STEWART Milne was prepared to fight tooth and nail to keep Derek McInnes at Pittodrie, but the Aberdeen chairman has admitted that if his manager really wanted to move to Rangers he would have eased the way to make it happen.

Milne was overjoyed to hear on Thursday that McInnes had spurned the Ibrox outfit’s offer, less than 48 hours after they had made their move by requesting permission to speak to him.

Although the Dons chairman rebuffed the query, he knew it would be impossible to retain McInnes if he made up his mind his future lay with Rangers.

“Nothing happened on Monday nor all day Tuesday and then the call came on Tuesday night and that was really when things crystallised that Derek knew for sure they wanted him for the post.

“If he had made up his mind that he definitely wanted to go to Rangers, we would have found a way to make that happen. But he’s started something at Pittodrie and has been very much part of the progress we’ve made in recent years and he clearly sees a lot can be accomplished in the coming two or three years.

“He realised that if he left Aberdeen at this stage under the circumstances he had before him, much of what he has done might have been tarnished and I believe that’s a measure of the man.

“He’s a proud guy. He’s a demanding guy who knows what he wants but he has brought a great deal to the club and has a real energy and belief and everyone can see how he’s instilled that into the team.”

Milne, a multi-millionaire housebuilder who has experienced the highs and lows of running a football club, feeds off his manager’s energy and admits he would have been devastated had he lost him to one of Aberdeen’s biggest rivals.

But he pointed to McInnes’s love for the club and insisted that and their relationship over the last four-and-a-half years, were the reasons for him staying.

“I think he made up his mind he wanted to stay at Aberdeen as opposed to saying ‘I don’t want to go to Rangers’,” Milne said. “That’s football; you never know what’s around the corner.

“There was a disappointment regarding the time it went on but we got the right result at the end of the day which is the most important thing.”

With tension building as speculation about McInnes’s future and whether he would be the man to take over from sacked Pedro Caixinha dominating the media, Milne took the decision to issue a statement saying the manager was going nowhere. It was designed to end the persistent questioning about the affair and was endorsed 24 hours later by McInnes himself.

“I thought that by then the speculation had been going on for the best part of four weeks and I sensed it was having an effect throughout the club,” Milne aid. “In addition, people were approaching me and asking what was going on and what could we do to try to bring it to a head. I genuinely thought the statement would kill the thing off and it did for maybe a week or so and then it resurrected again.

“It appears Rangers had a reason to keep the matter it alive and we don’t really know when they made up their minds that they were going to go for Derek. The first we knew for definite was when the approach came in on Tuesday. We value what Derek has done for the club and we were certainly not going to give up without a fight.

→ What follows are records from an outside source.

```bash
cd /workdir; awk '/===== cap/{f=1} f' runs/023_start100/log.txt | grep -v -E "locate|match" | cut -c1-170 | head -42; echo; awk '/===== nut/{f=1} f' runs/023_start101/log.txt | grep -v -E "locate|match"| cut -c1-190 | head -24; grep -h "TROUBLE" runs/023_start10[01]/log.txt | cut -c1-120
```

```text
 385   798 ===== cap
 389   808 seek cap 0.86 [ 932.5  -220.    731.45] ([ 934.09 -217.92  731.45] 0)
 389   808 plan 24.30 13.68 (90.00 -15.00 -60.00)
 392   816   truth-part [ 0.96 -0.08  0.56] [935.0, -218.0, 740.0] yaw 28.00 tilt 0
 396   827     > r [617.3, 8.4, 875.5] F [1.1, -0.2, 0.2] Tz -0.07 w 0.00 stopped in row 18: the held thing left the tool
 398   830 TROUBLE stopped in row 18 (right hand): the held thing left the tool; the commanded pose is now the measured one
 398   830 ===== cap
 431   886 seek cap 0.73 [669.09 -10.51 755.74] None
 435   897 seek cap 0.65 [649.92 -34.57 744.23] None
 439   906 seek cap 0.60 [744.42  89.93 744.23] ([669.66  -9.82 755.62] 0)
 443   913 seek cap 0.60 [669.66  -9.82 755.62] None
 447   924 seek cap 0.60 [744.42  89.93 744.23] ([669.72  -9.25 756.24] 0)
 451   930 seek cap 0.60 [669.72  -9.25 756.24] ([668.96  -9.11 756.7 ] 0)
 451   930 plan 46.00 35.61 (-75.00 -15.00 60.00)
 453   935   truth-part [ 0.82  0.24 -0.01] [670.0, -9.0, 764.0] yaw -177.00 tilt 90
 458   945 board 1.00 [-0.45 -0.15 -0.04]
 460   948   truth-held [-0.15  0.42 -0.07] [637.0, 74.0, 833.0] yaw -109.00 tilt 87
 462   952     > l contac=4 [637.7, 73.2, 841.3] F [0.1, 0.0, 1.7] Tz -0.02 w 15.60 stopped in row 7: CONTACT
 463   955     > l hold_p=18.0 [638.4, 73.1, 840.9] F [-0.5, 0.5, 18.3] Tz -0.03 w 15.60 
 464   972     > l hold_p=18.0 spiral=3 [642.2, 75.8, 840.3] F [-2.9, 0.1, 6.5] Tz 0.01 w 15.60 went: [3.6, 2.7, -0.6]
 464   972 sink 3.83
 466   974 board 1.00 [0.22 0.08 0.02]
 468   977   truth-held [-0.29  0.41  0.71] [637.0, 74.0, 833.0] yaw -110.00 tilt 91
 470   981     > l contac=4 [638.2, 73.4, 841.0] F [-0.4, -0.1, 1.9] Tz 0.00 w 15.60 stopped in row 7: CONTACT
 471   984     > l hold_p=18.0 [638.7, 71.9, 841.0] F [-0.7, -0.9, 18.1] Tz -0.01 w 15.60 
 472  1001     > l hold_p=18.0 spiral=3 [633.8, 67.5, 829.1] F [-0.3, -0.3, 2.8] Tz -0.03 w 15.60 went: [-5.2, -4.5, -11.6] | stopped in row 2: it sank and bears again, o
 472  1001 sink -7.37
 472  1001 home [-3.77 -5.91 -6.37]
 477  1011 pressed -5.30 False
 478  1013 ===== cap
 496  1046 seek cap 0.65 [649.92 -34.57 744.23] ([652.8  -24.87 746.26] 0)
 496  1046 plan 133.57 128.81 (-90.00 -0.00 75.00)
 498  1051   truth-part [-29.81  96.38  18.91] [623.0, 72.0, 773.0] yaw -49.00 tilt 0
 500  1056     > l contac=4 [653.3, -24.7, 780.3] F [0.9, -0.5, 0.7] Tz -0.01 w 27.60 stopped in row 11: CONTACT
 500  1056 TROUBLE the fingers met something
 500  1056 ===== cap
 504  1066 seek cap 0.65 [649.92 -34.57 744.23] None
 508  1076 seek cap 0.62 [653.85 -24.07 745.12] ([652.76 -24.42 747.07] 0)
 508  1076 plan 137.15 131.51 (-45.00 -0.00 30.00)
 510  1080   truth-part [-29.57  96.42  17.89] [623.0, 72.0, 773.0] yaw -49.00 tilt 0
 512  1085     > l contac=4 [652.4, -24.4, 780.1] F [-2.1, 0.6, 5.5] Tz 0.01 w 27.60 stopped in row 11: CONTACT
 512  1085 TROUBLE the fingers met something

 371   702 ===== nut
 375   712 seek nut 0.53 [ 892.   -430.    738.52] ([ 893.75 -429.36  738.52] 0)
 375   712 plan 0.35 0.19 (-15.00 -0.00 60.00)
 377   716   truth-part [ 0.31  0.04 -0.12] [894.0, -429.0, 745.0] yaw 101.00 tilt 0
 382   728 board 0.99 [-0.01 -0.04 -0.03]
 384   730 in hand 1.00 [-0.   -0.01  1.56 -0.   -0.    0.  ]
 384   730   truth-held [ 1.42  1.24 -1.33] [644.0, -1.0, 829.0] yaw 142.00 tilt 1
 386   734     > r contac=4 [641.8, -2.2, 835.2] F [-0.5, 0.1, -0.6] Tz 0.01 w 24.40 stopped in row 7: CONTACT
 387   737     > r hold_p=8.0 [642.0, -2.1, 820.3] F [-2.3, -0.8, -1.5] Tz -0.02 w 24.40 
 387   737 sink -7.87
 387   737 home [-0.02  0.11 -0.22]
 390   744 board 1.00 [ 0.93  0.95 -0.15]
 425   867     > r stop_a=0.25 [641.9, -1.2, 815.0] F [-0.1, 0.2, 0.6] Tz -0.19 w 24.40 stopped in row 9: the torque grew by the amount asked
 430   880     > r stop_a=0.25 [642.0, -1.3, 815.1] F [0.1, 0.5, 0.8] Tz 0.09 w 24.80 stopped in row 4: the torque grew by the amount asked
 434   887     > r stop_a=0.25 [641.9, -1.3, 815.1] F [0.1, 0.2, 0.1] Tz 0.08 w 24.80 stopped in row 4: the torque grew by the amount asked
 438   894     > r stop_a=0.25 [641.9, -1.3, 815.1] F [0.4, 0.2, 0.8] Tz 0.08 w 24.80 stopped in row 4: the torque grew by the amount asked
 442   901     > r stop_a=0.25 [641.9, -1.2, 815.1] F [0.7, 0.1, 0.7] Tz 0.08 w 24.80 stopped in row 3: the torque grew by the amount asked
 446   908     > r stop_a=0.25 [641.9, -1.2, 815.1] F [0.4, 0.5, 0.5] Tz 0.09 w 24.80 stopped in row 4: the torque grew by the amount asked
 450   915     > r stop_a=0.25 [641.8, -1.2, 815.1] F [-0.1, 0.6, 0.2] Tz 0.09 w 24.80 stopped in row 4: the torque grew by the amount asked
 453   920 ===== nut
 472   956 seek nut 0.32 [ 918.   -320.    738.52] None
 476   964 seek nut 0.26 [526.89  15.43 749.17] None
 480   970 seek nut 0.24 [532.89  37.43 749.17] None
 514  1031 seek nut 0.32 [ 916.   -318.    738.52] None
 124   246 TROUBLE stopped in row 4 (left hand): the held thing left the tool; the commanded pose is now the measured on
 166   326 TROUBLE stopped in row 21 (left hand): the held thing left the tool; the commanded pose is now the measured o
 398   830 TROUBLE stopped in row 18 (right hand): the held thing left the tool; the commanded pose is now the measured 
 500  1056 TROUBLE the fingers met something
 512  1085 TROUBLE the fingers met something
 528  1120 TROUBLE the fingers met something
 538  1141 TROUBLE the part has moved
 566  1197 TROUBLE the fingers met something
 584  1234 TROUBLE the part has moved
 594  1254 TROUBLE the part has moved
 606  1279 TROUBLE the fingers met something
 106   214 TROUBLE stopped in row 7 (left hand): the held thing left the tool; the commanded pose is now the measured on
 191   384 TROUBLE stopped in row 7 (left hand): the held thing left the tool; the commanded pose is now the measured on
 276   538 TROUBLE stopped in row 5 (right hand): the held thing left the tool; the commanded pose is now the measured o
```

However, we did accept that, at the end of the day, Derek would decide.”

It was on Thursday afternoon that McInnes called his chairman to say he was staying at Aberdeen and talked Milne (inset) through his reasons, taking the view he could not turn away from what he had achieved in his current role.

Milne added: “He looked at what we have embarked on over the next two or three years – the proposed £50 million stadium and training complex – and he knows the importance of that challenge and continuing to grow the club to bring in more revenue. He has a key role in all that and it appeals to him. He is a central part of Aberdeen FC and he’s helped create that.

“He’s started something at Pittodrie and has been very much part of the progress we’ve made in recent years and he clearly sees a lot can be accomplished in the coming two or three years.”

Milne later criticised Rangers chiefs for failing to put their name to the statement released following McInnes’s decision that suggested the Aberdeen boss was not up to managing a “massive club like Rangers”, but the chairman said that was “totally wrong”.

“In their words, they see Rangers as a ‘massive club’. That was a very important event and there was undoubtedly a need for a strong statement to reassure everyone. But there was a need for someone that holds power and authority at that football club to attach their name to a statement like that. I found that one of the strange things.”